Called it! This dice roll is not just about chance
FIST1 is a great roleplaying game.
For one, it allowed me to print all of their 216 character traits, hand out the pages with scissors and a glue stick, and watch as the players stuck their cut-out traits to their sheets. I’ll play that way until I’ve seen every trait in that game (hopefully, someday).
One trait features a dice mechanic that’s just a one-in-six chance on an ordinary six-sided die, made significantly cooler by how you determine that chance:
CUT: You can easily cut any mundane object (such as a tree, a dumpster, or an oil tanker) into several pieces given enough time. You may also instantly cut something perfectly in half, as long as you identify its unique fracture point by rolling 1D6 and correctly predicting the result […]
I mean. You’re reading what I’m reading, right? Our table cheered and hollered when it happened. They called it!
It feels different
By literally flipping who calls the shots, this trait gives you the power to determine when you’ll be successful instead of the rules.
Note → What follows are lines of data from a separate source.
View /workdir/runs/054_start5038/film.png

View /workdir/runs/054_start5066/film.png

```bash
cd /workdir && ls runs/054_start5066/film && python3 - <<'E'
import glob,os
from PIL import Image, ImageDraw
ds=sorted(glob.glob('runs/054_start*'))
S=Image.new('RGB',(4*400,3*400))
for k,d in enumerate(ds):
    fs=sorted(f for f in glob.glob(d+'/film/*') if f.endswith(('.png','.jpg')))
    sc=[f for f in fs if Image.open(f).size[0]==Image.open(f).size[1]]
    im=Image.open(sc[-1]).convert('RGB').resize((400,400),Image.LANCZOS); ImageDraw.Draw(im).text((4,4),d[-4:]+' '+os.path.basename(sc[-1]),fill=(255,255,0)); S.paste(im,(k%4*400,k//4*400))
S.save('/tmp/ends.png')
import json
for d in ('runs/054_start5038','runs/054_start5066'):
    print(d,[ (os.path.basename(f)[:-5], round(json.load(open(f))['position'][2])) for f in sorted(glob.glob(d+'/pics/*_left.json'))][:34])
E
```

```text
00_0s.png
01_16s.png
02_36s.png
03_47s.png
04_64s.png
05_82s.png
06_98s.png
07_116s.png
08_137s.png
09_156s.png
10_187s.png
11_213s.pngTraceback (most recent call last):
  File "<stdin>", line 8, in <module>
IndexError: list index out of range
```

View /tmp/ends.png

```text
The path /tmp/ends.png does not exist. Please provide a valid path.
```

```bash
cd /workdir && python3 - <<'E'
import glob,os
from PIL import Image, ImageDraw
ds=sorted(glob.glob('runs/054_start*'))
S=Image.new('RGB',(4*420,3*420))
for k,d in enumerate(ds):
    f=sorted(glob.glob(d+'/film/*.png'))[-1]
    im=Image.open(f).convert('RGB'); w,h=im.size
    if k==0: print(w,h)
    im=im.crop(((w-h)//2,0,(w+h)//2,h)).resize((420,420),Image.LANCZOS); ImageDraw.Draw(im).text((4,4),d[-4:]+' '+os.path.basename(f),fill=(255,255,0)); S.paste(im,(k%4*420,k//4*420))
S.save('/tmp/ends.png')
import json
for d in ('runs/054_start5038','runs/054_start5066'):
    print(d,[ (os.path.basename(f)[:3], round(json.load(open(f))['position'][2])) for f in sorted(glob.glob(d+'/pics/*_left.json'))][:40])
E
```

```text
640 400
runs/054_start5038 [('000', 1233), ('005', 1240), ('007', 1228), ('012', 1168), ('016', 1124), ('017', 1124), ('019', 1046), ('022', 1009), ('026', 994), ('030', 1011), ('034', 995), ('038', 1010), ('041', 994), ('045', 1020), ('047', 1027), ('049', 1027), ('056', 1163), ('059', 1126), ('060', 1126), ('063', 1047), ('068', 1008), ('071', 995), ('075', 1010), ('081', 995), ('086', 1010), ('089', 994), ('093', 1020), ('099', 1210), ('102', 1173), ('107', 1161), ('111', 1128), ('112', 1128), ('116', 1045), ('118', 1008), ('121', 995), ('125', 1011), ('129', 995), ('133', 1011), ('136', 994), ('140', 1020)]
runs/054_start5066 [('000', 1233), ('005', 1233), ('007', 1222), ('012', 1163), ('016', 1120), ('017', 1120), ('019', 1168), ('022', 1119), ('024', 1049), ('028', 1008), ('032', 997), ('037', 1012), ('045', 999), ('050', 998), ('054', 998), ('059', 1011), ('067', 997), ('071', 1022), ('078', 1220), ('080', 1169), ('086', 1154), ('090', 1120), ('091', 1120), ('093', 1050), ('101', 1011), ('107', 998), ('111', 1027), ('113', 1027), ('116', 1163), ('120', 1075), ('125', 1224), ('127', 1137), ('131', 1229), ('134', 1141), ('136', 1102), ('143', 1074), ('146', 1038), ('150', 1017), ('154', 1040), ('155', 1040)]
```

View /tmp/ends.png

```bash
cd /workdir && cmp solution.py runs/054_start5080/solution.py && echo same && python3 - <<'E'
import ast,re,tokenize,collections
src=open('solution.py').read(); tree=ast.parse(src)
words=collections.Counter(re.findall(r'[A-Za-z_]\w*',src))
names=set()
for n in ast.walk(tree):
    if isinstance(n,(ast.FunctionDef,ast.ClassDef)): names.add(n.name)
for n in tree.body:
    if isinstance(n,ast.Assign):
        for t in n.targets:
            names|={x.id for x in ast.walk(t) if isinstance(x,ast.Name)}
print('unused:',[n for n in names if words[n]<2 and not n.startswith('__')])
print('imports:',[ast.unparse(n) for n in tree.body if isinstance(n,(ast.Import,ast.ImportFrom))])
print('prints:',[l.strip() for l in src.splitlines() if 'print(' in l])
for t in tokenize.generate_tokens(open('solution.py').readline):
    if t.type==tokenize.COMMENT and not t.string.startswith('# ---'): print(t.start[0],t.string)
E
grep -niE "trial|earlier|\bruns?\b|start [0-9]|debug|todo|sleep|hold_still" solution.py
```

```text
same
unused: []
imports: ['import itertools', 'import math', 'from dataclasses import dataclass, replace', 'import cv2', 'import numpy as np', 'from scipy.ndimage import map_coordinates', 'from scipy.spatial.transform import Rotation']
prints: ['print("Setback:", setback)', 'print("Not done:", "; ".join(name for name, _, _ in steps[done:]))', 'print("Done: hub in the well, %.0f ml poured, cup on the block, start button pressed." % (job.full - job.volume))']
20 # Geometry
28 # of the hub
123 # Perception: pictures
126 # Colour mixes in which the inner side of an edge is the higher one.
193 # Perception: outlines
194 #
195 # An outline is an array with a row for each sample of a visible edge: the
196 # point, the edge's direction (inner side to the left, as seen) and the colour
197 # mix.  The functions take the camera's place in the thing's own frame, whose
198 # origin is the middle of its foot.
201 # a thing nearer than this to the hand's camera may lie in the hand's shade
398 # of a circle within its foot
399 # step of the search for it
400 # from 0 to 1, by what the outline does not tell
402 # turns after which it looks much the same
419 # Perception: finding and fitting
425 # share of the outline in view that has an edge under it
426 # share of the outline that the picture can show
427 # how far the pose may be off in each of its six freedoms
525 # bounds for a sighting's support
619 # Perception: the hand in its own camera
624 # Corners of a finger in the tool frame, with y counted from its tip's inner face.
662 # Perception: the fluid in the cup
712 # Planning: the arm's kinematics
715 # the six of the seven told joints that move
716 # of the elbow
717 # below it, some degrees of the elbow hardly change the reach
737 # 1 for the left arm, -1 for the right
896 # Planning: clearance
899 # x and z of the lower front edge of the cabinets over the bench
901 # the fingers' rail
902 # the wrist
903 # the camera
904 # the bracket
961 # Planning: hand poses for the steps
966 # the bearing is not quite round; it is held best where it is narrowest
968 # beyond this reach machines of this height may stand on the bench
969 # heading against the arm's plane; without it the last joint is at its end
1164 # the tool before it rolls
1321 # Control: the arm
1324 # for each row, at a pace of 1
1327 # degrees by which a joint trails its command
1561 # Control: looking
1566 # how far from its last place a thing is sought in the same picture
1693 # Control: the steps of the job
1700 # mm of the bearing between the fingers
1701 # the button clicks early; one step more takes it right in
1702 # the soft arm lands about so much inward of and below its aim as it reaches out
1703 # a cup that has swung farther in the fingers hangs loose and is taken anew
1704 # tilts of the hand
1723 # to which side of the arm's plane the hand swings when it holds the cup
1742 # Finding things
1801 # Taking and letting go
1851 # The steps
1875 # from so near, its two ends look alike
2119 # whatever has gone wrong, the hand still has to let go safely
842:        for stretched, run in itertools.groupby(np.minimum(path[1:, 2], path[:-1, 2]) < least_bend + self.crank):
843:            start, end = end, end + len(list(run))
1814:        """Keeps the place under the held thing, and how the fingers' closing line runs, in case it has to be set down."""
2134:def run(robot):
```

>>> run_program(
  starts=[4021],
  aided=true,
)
You saw the fatal flaw in the robot’s structure and now its legs are still standing while its torso lies among the grass, helpless.
You might’ve seen that little video on Mothership’s death save.2 (If not: it’s here below.) In it, Alfred Valley highlights how your death save is rolled as soon as you go down but is hidden under a cup until someone checks your vitals—a beautiful way to tell you that your fate is sealed.
Both of these rules take chance and contextualize it. It does not make a difference, qua chance, to call the number beforehand, nor does it matter if the save is rolled before or when you check someones vitals, qua chance. But: it feels different.
Rules that tell a story
Beyond the actual result of rolling a die or drawing a card, it matters how you get ther. There’s a who, a what, and a when to mechanics, and these two examples make clever use of those aspects to change the way results impact our experience.
It matters that the Warden rolls your death save in Mothership, instead of you, and it matters that even they themselves do not know the result. It matters that you predict, that’s the word the FIST uses, what you’ll roll, instead of a rule setting the number.
Not every rule can get this specific, of course. Most rules function on a level of generality where their procedure tends to disappear into the flow of play. These two little rules just show how little changes to procedure can make a big difference.
I’m grateful Valley singled out that death save. In a way, these rules feel almost like zooming in on a structure and finding that it’s built up of tiny little versions of itself.3 Isn’t stuff like this a big part of what makes roleplaying games interesting in general? A game of chance, resource allocation—games take abstract systems like these and contextualizes them so they start to tell a story.
Bye for now,
Hendrik
FIST: Ultra Edition, by B. Everett Dutton, Ripley Caldwell, T.H. Cochlin, Back-Alley Coalition, and Max Danley.
Mothership RPG in 1 rule, by Alfred Valley.
Please, someone tell me what this is called.